You can now either just wait for the SELECT statements to finish by themselves and let them block the upgrade script and all Icinga DB queries on all *_history tables or forcibly terminate them and let the remaining queries do their work. In this case, cancelling that one blocking SELECT query will let the upgrade script continue normally without blocking any other queries.

MariaDB [icingadb]> kill 1485;
In case you are insecure about which Icinga DB Web queries are blocking, you may simply cancel all long-running SELECT statements listed with show processlist (see column Time). Cancelling a SELECT query will neither crash Icinga DB nor corrupt your database, so feel free to abort every single one of them matching the Icinga DB database (see column db).

Upgrading to Icinga DB v1.1.1

Please apply the 1.1.1.sql upgrade script to your database. For package installations, you can find this file at /usr/share/icingadb/schema/mysql/upgrades/ or /usr/share/icingadb/schema/pgsql/upgrades/, depending on your database type.

Note that this upgrade will change the history table, which can take some time depending on the size of the table and the performance of the database. While the upgrade is running, that table will be locked and can’t be accessed. This means that the existing history can’t be viewed in Icinga Web and new history entries will be buffered in Redis®.

As the daemon checks the schema version, the recommended way to perform the upgrade is to stop the daemon, apply the schema upgrade and then start the new daemon version. If you want to minimize downtime as much as possible, it is safe to apply this schema upgrade while the Icinga DB v1.1.0 daemon is still running and then restart the daemon with the new version. Please keep in mind that depending on the distribution, your package manager may automatically attempt to restart the daemon when upgrading the package.

Upgrading to Icinga DB v1.0

Requirements

  • You need at least Icinga 2 version 2.13.4 to run Icinga DB v1.0.0.

Database Schema

  • For MySQL databases, please apply the 1.0.0.sql upgrade script. For package installations, you can find this file at /usr/share/icingadb/schema/mysql/upgrades/.

Upgrading to Icinga DB RC2

Icinga DB RC2 is a complete rewrite compared to RC1. Because of this, a lot has changed in the Redis® and database schema, which is why they have to be deleted and recreated. The configuration file has changed from icingadb.ini to config.yml. Instead of the INI format, we are now using YAML and have introduced more configuration options.

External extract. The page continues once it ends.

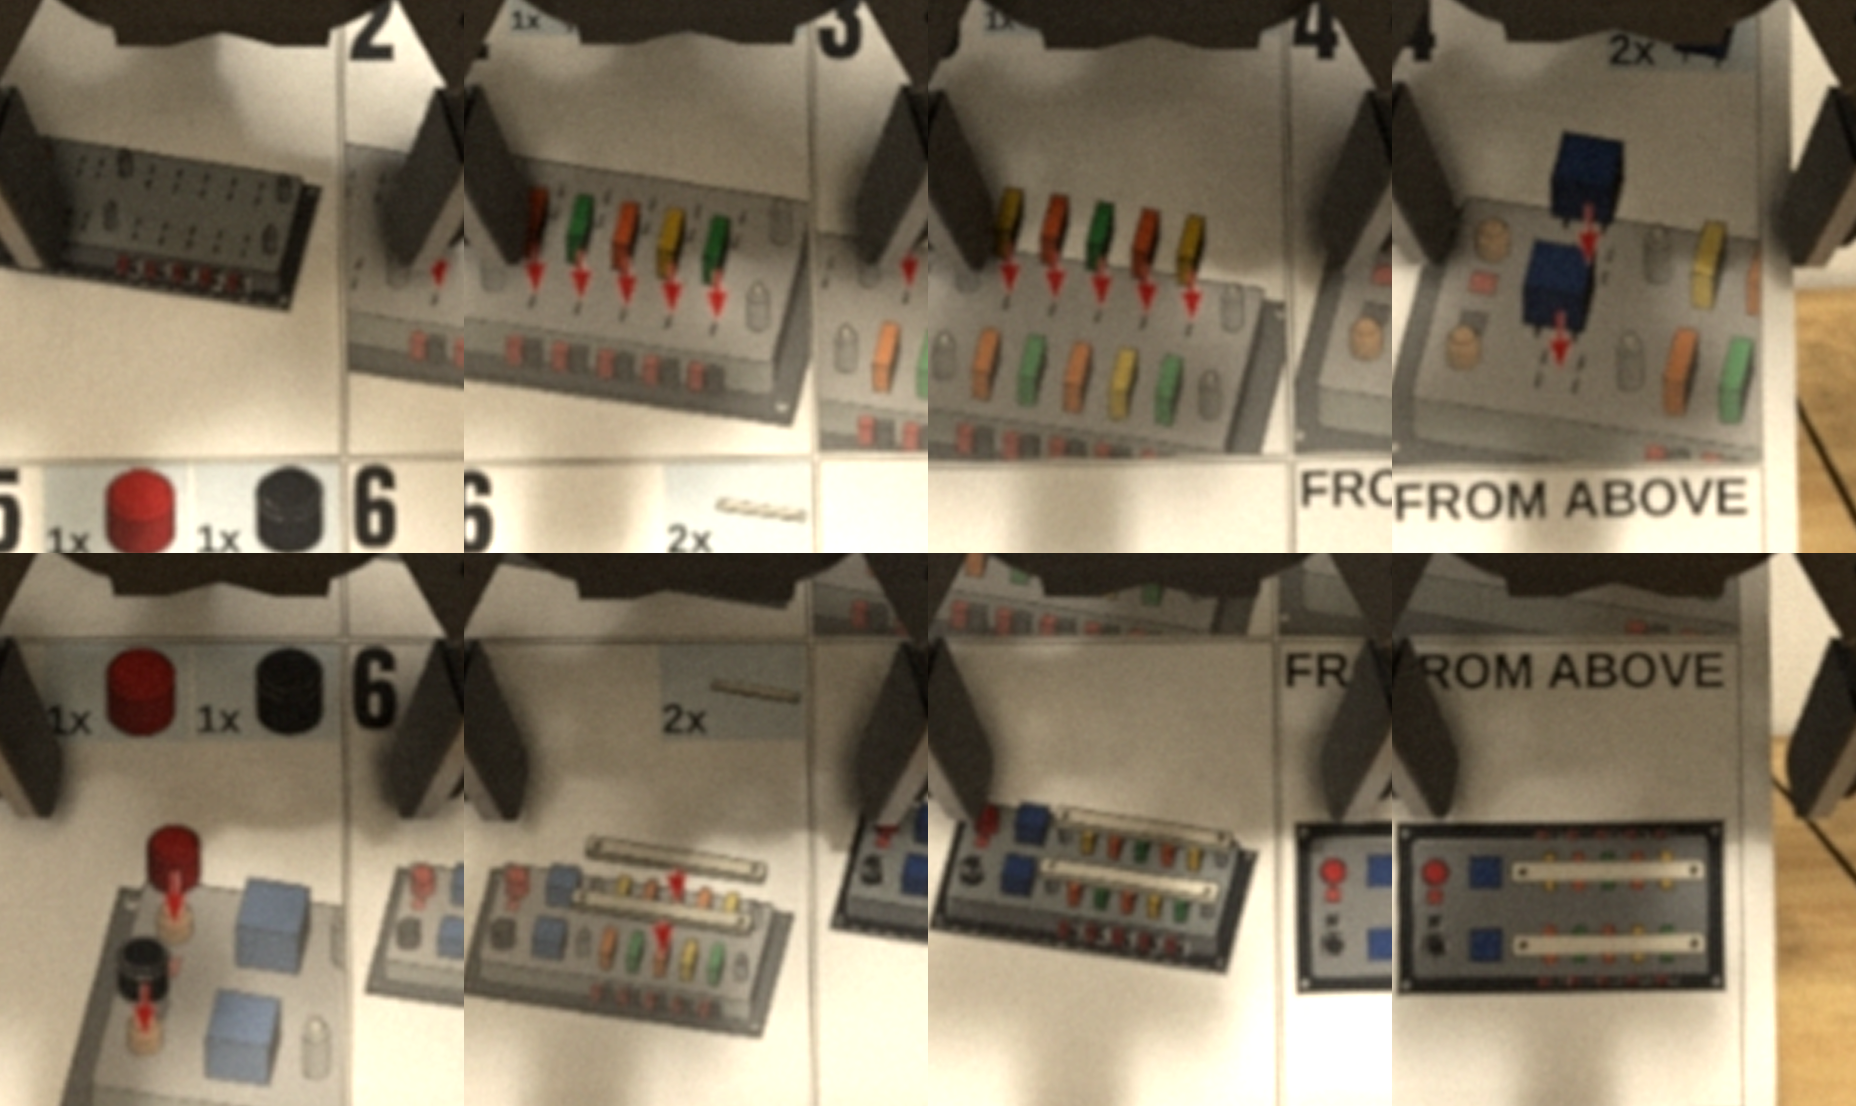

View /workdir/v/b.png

We have also changed the packages of icingadb-redis, which is why the Redis® CLI commands are now prefixed with icingadb instead of just icinga, i.e. the Redis® CLI is now accessed via icingadb-redis-cli.

Please follow the steps below to upgrade to Icinga DB RC2:

  1. Stop Icinga 2 and Icinga DB.
  2. Flush your Redis® instances using icinga-redis-cli flushall (note the icinga prefix as we did not upgrade icingadb-redis yet) and stop them afterwards.
  3. Upgrade Icinga 2 to version 2.13.2 or newer.
  4. Remove the icinga-redis package where installed as it may conflict with icingadb-redis.
  5. Install Redis® (icingadb-redis) on your primary Icinga 2 nodes to version 6.2.6 or newer.
  6. Upgrade Icinga DB to RC2.
  7. Drop the Icinga DB MySQL database and recreate it using the provided schema.
  8. Start Redis®, Icinga 2 and Icinga DB.